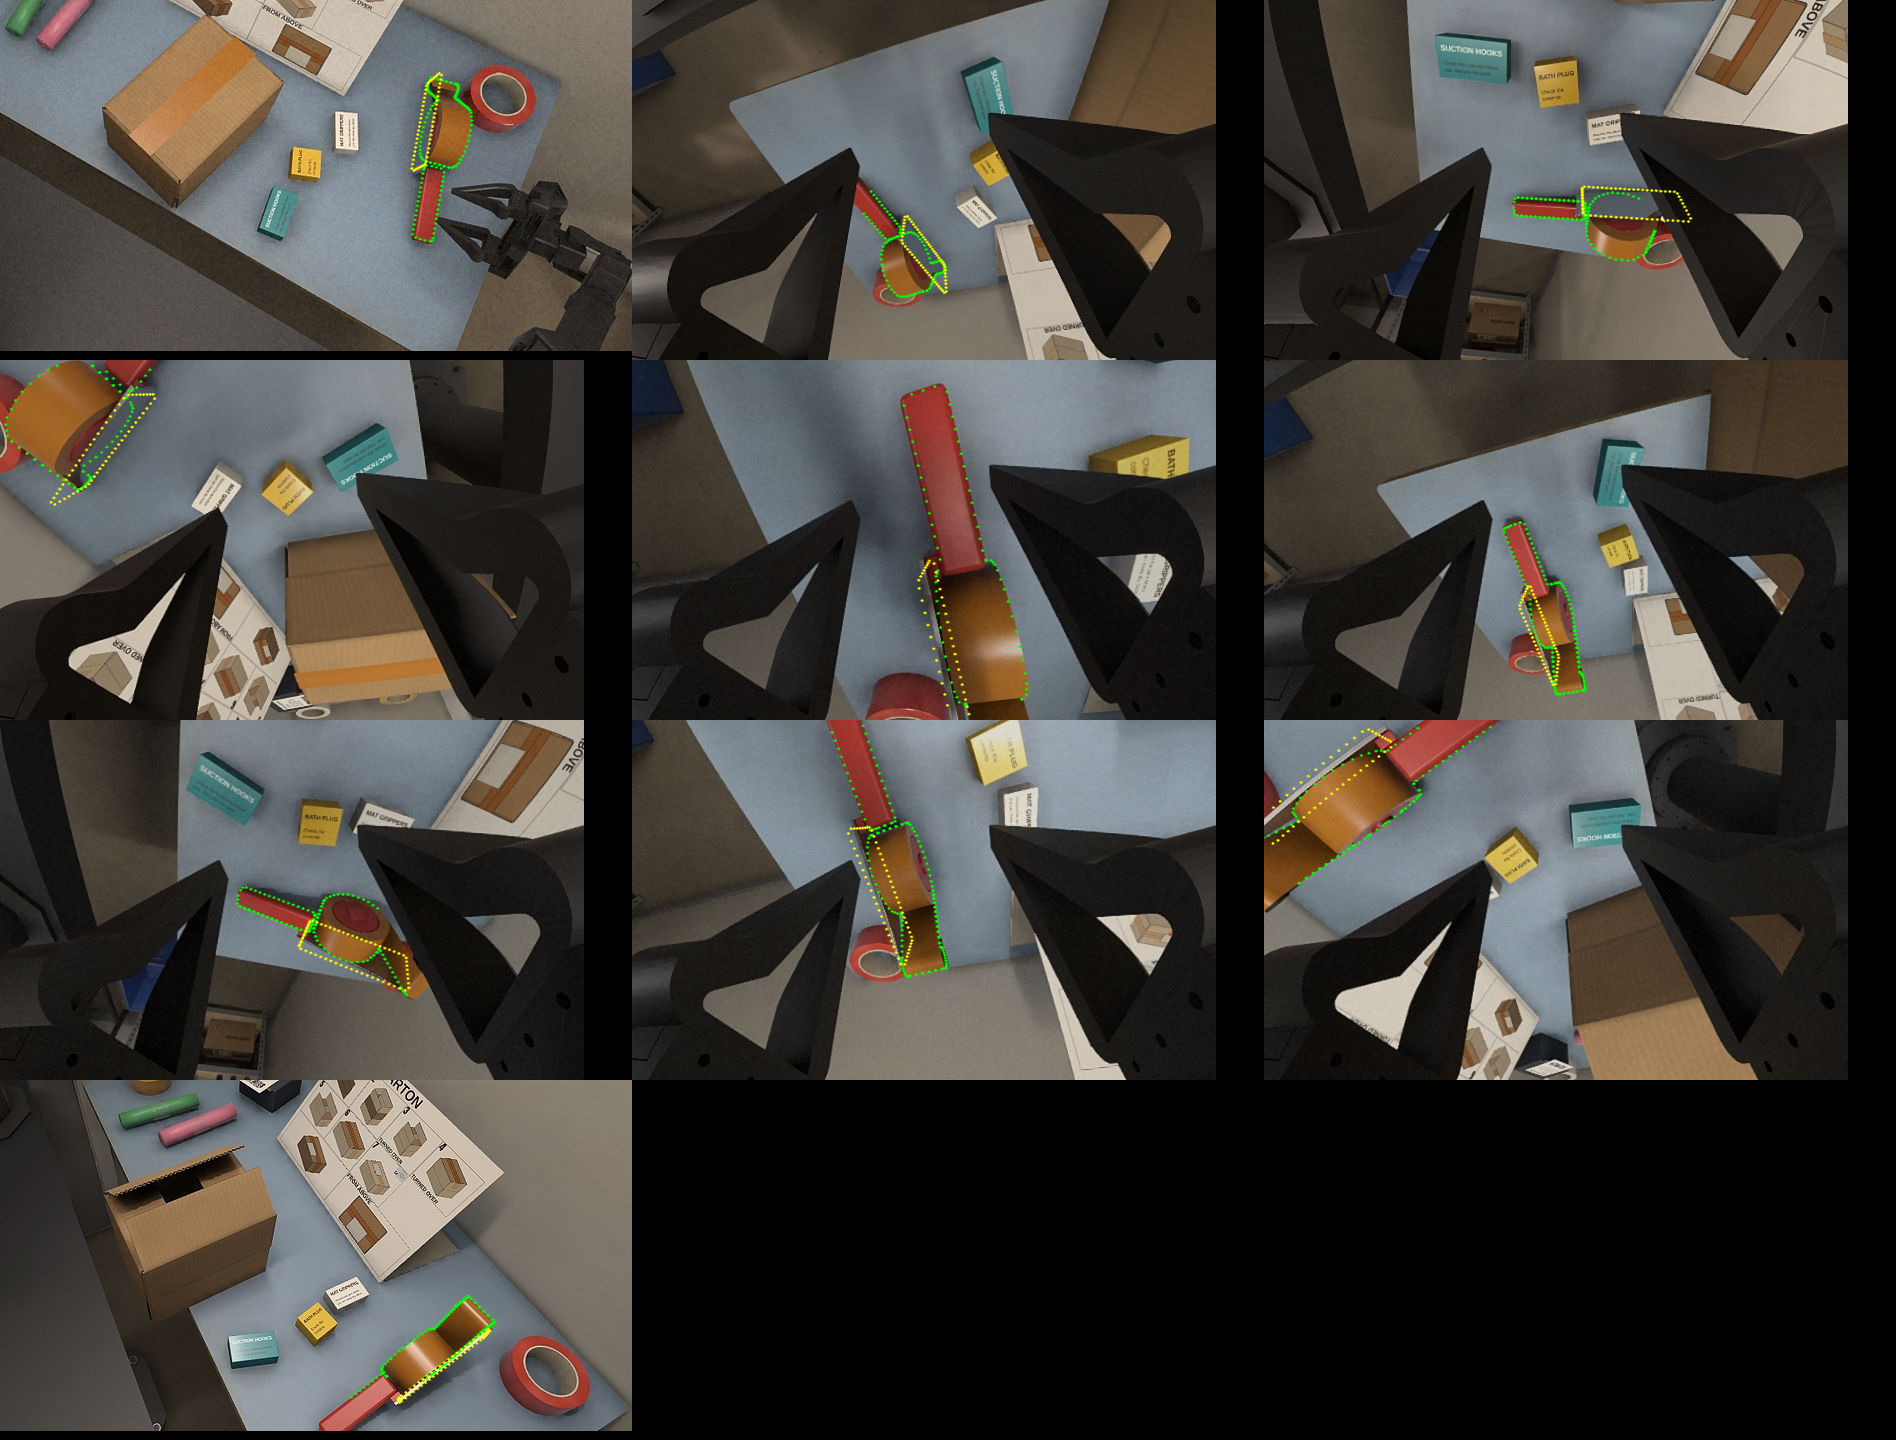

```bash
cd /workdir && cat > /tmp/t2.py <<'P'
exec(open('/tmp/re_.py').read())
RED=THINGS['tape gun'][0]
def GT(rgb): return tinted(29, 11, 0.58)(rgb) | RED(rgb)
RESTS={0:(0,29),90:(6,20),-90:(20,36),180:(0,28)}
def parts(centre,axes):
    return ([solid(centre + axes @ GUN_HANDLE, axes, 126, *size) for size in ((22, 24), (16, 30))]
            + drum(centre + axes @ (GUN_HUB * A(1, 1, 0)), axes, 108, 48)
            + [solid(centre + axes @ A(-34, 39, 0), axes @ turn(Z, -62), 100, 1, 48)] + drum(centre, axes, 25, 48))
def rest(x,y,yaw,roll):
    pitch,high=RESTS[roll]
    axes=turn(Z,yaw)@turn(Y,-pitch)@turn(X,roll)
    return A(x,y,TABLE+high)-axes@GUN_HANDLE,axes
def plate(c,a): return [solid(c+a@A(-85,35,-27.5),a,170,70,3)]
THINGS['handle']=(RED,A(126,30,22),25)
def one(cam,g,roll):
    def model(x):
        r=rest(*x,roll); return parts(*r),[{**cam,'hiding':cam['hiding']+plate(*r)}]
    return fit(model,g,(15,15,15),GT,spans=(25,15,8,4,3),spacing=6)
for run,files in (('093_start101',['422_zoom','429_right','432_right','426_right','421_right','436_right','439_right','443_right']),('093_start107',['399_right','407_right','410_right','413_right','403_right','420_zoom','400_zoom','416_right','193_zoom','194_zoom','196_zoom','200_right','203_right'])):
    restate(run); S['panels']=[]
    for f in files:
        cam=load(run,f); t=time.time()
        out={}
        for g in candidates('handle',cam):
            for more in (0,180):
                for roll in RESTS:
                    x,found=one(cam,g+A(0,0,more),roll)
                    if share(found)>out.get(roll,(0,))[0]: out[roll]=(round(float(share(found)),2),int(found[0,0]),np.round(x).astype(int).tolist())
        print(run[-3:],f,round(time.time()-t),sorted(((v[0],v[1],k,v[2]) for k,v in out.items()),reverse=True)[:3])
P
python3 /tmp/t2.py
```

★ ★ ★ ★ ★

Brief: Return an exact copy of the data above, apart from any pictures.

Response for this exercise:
```bash
cd /workdir && cat > /tmp/t2.py <<'P'
exec(open('/tmp/re_.py').read())
RED=THINGS['tape gun'][0]
def GT(rgb): return tinted(29, 11, 0.58)(rgb) | RED(rgb)
RESTS={0:(0,29),90:(6,20),-90:(20,36),180:(0,28)}
def parts(centre,axes):
    return ([solid(centre + axes @ GUN_HANDLE, axes, 126, *size) for size in ((22, 24), (16, 30))]
            + drum(centre + axes @ (GUN_HUB * A(1, 1, 0)), axes, 108, 48)
            + [solid(centre + axes @ A(-34, 39, 0), axes @ turn(Z, -62), 100, 1, 48)] + drum(centre, axes, 25, 48))
def rest(x,y,yaw,roll):
    pitch,high=RESTS[roll]
    axes=turn(Z,yaw)@turn(Y,-pitch)@turn(X,roll)
    return A(x,y,TABLE+high)-axes@GUN_HANDLE,axes
def plate(c,a): return [solid(c+a@A(-85,35,-27.5),a,170,70,3)]
THINGS['handle']=(RED,A(126,30,22),25)
def one(cam,g,roll):
    def model(x):
        r=rest(*x,roll); return parts(*r),[{**cam,'hiding':cam['hiding']+plate(*r)}]
    return fit(model,g,(15,15,15),GT,spans=(25,15,8,4,3),spacing=6)
for run,files in (('093_start101',['422_zoom','429_right','432_right','426_right','421_right','436_right','439_right','443_right']),('093_start107',['399_right','407_right','410_right','413_right','403_right','420_zoom','400_zoom','416_right','193_zoom','194_zoom','196_zoom','200_right','203_right'])):
    restate(run); S['panels']=[]
    for f in files:
        cam=load(run,f); t=time.time()
        out={}
        for g in candidates('handle',cam):
            for more in (0,180):
                for roll in RESTS:
                    x,found=one(cam,g+A(0,0,more),roll)
                    if share(found)>out.get(roll,(0,))[0]: out[roll]=(round(float(share(found)),2),int(found[0,0]),np.round(x).astype(int).tolist())
        print(run[-3:],f,round(time.time()-t),sorted(((v[0],v[1],k,v[2]) for k,v in out.items()),reverse=True)[:3])
P
python3 /tmp/t2.py
```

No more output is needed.